Problepsis deliaria

Scientific classification
- Kingdom: Animalia
- Phylum: Arthropoda
- Clade: Pancrustacea
- Class: Insecta
- Order: Lepidoptera
- Family: Geometridae
- Genus: Problepsis
- Species: P. deliaria
- Binomial name: Problepsis deliaria Guenée, [1858]

= Problepsis deliaria =

- Authority: Guenée, [1858]

Species of moth

Problepsis deliaria is a moth of the family Geometridae. It is found in Sri Lanka.

==Description==
Its wingspan is 46 mm. Antennae of male bipectinated, with stiff branches. Apex simple. Nearly pure white moth. Sides of palpi and vertex of head black. Abdomen tinged with fuscous. Forewings with fuscous costa.
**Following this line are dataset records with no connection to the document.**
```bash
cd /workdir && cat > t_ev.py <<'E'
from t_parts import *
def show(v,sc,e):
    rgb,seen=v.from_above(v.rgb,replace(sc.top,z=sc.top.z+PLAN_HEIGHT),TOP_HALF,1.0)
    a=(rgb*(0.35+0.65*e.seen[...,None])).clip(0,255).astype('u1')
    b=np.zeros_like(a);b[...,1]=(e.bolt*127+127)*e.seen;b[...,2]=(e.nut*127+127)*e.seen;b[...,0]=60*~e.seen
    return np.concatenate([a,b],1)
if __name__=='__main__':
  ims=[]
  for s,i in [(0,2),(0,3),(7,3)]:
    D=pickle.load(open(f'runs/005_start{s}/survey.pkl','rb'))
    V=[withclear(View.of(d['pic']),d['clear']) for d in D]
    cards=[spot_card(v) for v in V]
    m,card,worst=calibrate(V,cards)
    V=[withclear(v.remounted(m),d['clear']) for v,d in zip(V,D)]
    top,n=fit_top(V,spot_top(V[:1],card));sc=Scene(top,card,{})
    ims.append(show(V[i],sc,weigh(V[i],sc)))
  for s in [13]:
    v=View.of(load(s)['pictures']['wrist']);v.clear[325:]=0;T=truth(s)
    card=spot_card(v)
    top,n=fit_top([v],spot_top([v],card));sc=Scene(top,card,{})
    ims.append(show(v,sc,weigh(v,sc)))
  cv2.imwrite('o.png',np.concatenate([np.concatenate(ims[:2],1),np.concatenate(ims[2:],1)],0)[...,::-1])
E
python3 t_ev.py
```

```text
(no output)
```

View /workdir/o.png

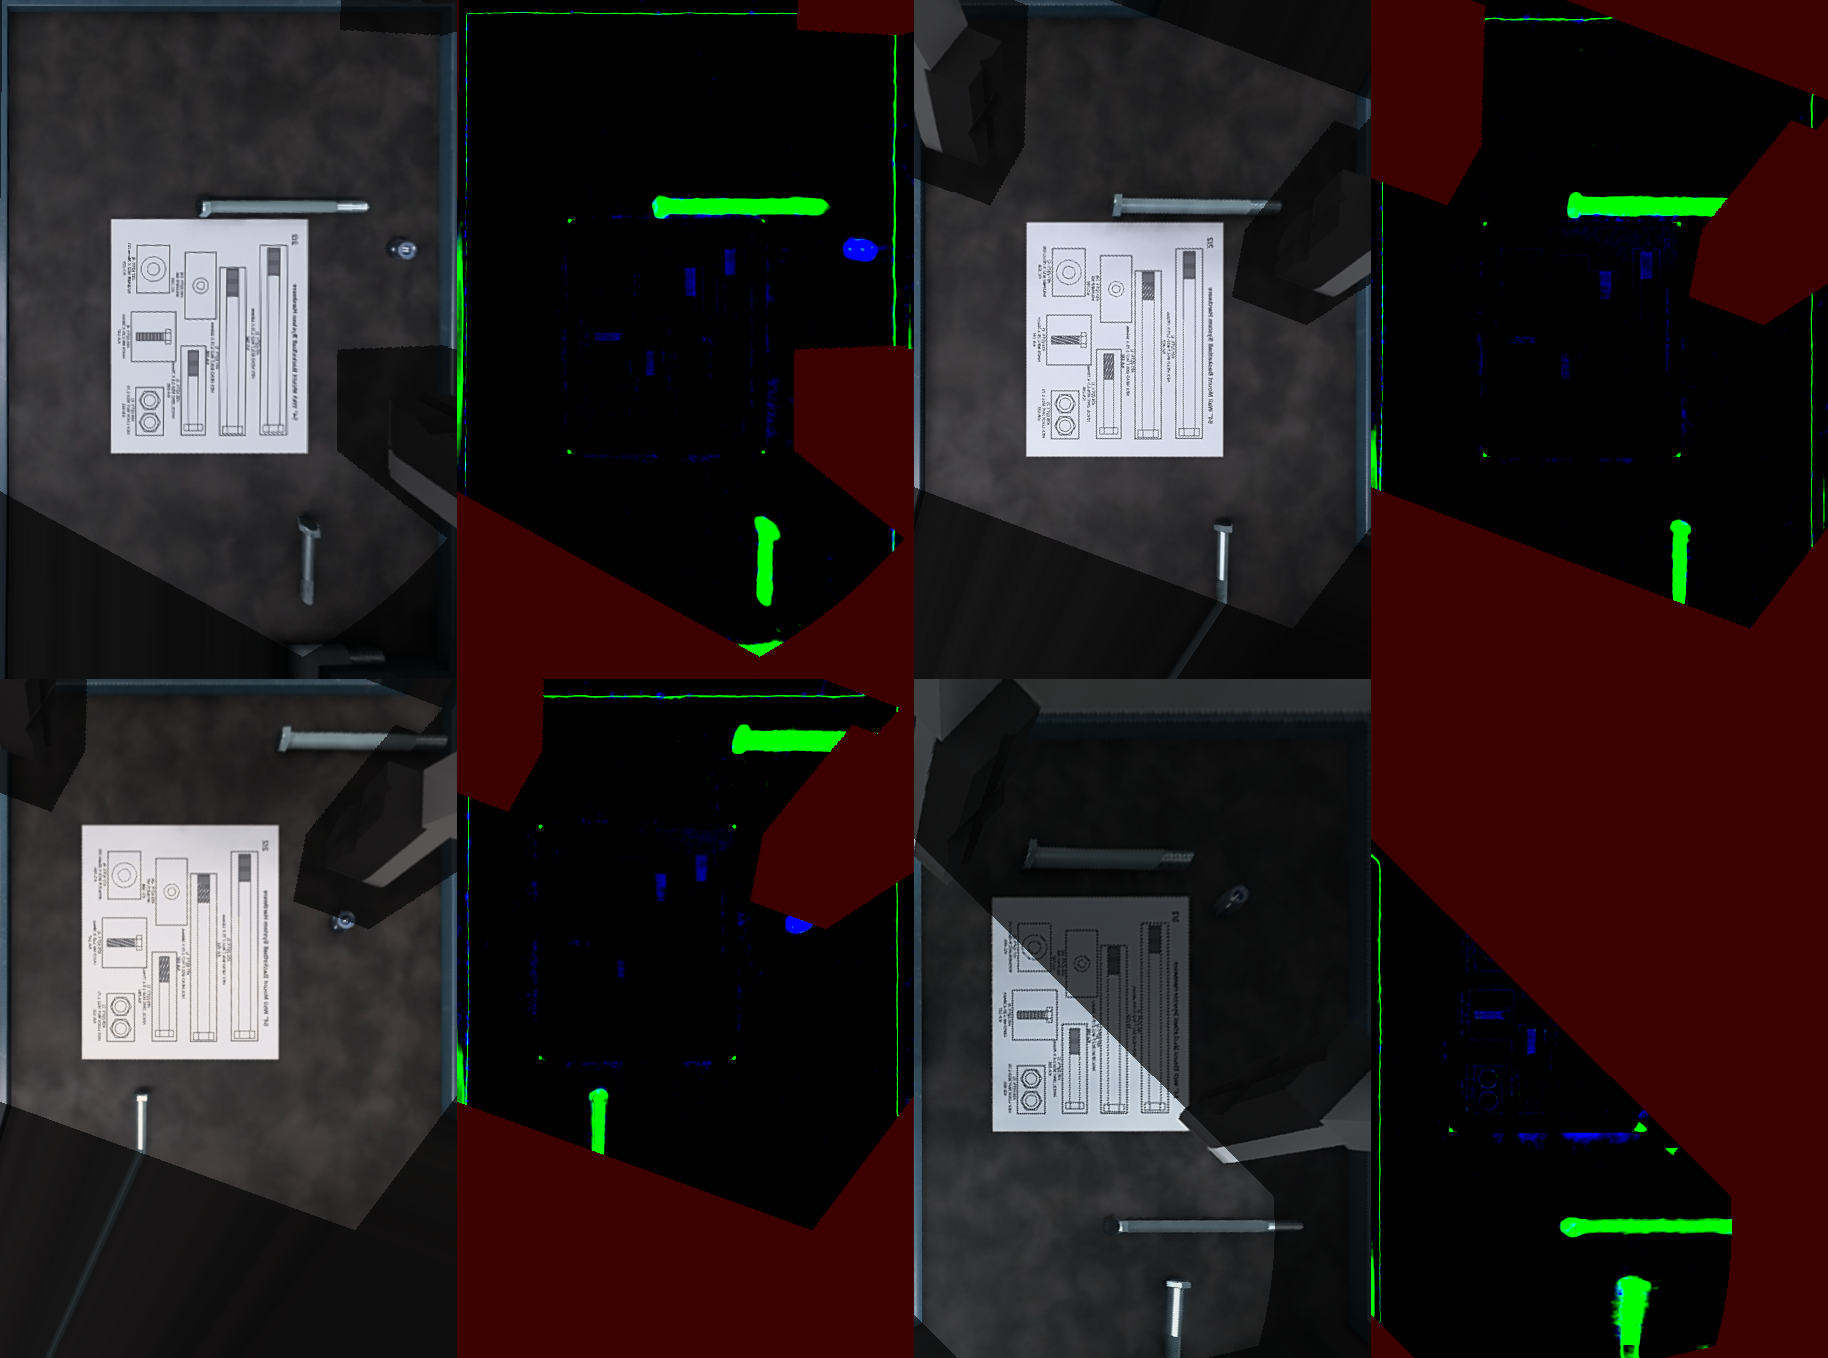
A large olive oval ocellus found at end of a cell, with a ring of raised silver scales on it, whereas a greyish center, and two black specks below the center. Below the ocellus is a silver-ringed fulvous spot. a silver fascia found on the inner margin. Hindwings with an elongate oval fuscous mark on discocellulars and below the cell, with a ring of silver scales on it. A silver fascia is present on the inner margin. Both wings with waved and curved fuscous postmedial bands with a more prominent maculate band beyond it, and a series of spots just inside the margin. A marginal fuscous line and a line through cilia can be seen.